Discover the Fascinating History of the Cincinnati Subway
Cincinnati is known for its unique chili, die-hard baseball fans, and stunning historic architecture. But did you know that the city is also the location of the country’s largest abandoned subway? Under the city streets there is a vast network of abandoned railways that never once served their intended purpose. Learn more about this fascinating Cincinnati attraction and plan to take a tour the next time one is offered.
The Original Plan
Cincinnati, like most rapidly-growing cities at the start of the 20th century, was looking for a way to quickly and affordably get people where they needed to go. Cincinnati had over 200 miles of street car tracks at the time, but a trip from the suburbs into downtown could routinely take over an hour.
A subway seemed like the logical solution, and $6 million was allocated for the project. The original design was conceived as a loop that traveled around the circumference of the city and hit most of the near suburbs, including St. Bernard and Norwood. With a design and funding in place, the initial stages of construction got underway in 1917.
Why was the Subway Never Completed?
In the history of large-scale infrastructure, there are few projects that seem as completely doomed to fail as the Cincinnati subway. Just 11 days before voters approved the project, the United States entered World War One, immediately diverting crucial resources and effectively shutting the project down entirely. After the end of the war, shortages caused the budget of the subway project to double.

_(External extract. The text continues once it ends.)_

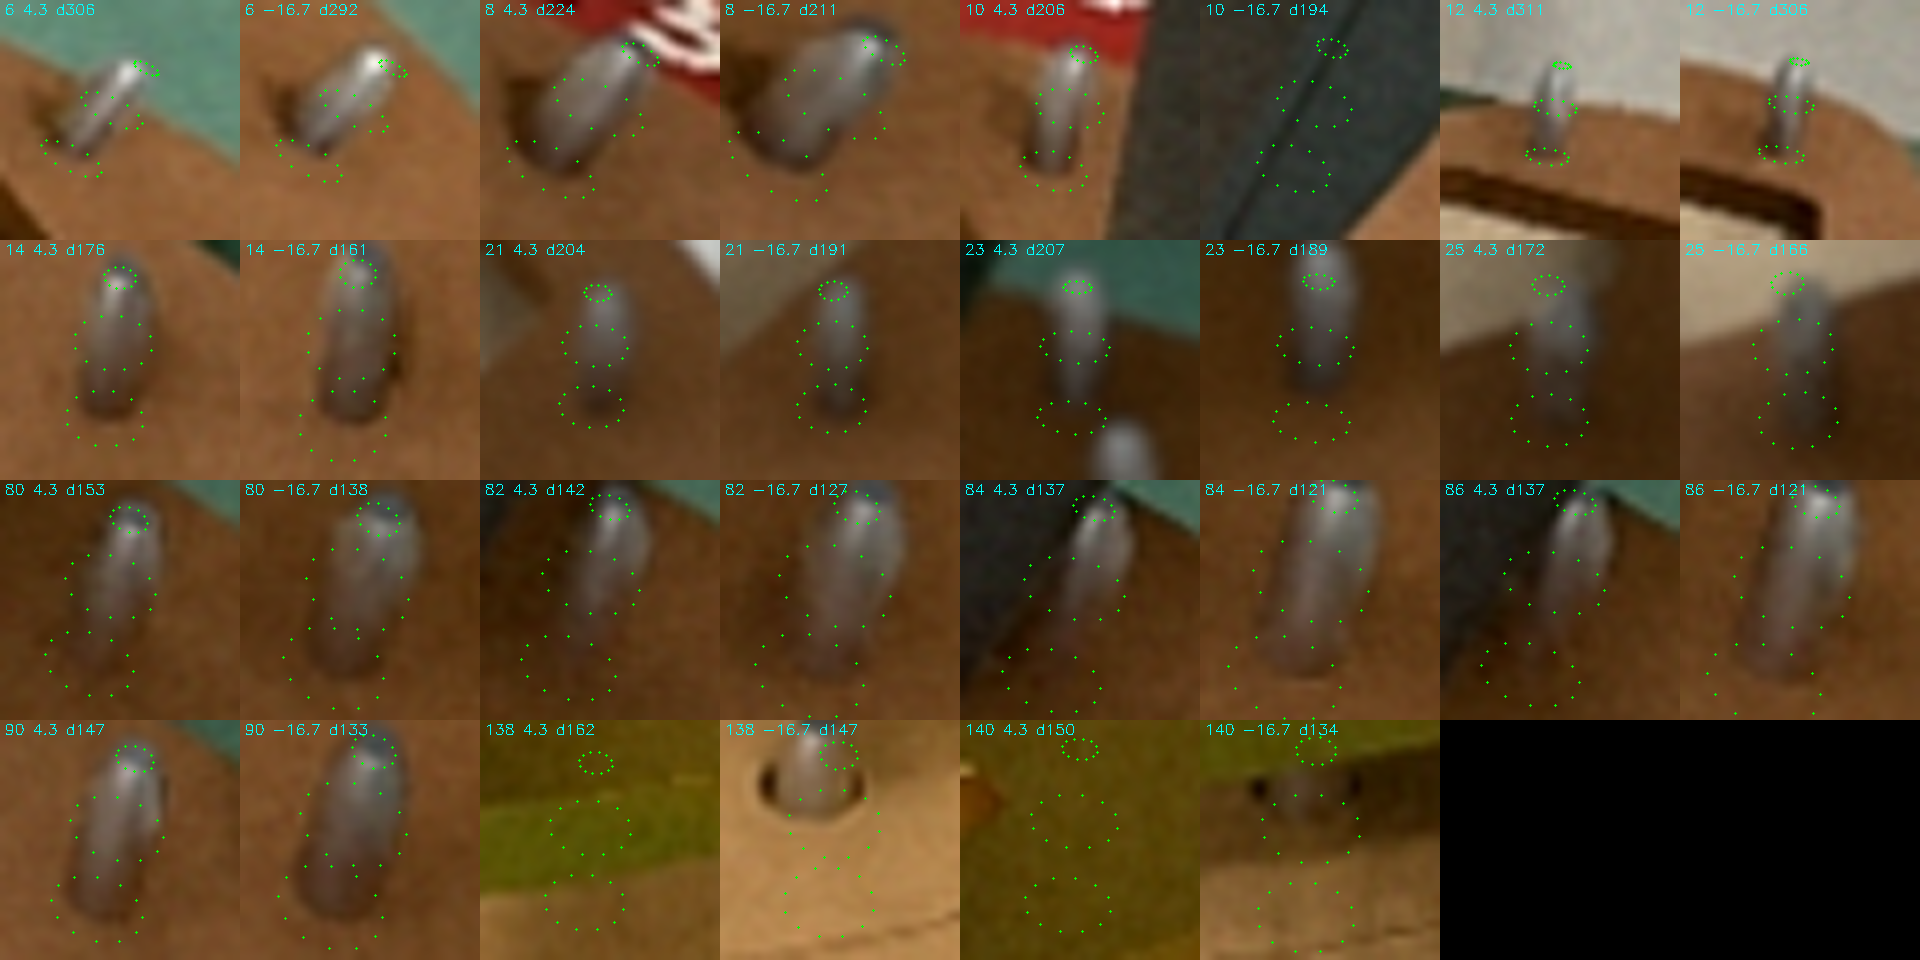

With the funds already allocated, construction got underway, and large sections underneath Cincinnati began to be excavated. Some were even developed enough to house passenger platforms and amenities. But with costs mounting and the scale of the subway ballooning out of control, the project was suspended indefinitely in 1927.
Schemes were devised at various points in the 20th century to salvage the unfinished subway, but the setbacks continued. The Great Depression dried up potential funding, and World War Two further drained momentum from the project. By the time city leaders considered a further push, Cincinnati’s population had leveled off and the car had become the preferred method of transportation.
Proposals for the unused subway have been floated, but none has managed to capture the attention of the public or local decision makers. A wine-maker wanted to turn the tunnels into a massive wine cellar and bottling plant in the 60s but could not secure the proper building codes.
One entrepreneur had plans to turn it into an underground mall and night club but could not raise the necessary funds. As recently as the early 2000s, a light rail project was proposed, but the multi-billion dollar price tag and 30 year project time line were roundly rejected by voters. The Cincinnati subway has never failed to attract interest, but a combination of poor planning, bad timing, and sheer rotten luck have kept the tunnel network abandoned from the start.
Taking a Subterranean Tour
Out of safety concerns, most of the above-ground entrances to the subway have been secured. But twice a year Cincinnati residents and visitors have a unique opportunity to explore the creepy and fascinating subterranean subway system. The Cincinnati Museum leads guided tours through the tunnels lead by a guide and docent.
The five-block tour lasts around two hours and is accompanied by a fascinating talk detailing the original plans for the subway and its unfortunate history of failure. The dark and dusty tunnels are not the most visually-striking features of Cincinnati, but they are certainly one of the most curious. If you have a sturdy pair of boots and like your history to be a little haunted, we can’t recommend the tour enough.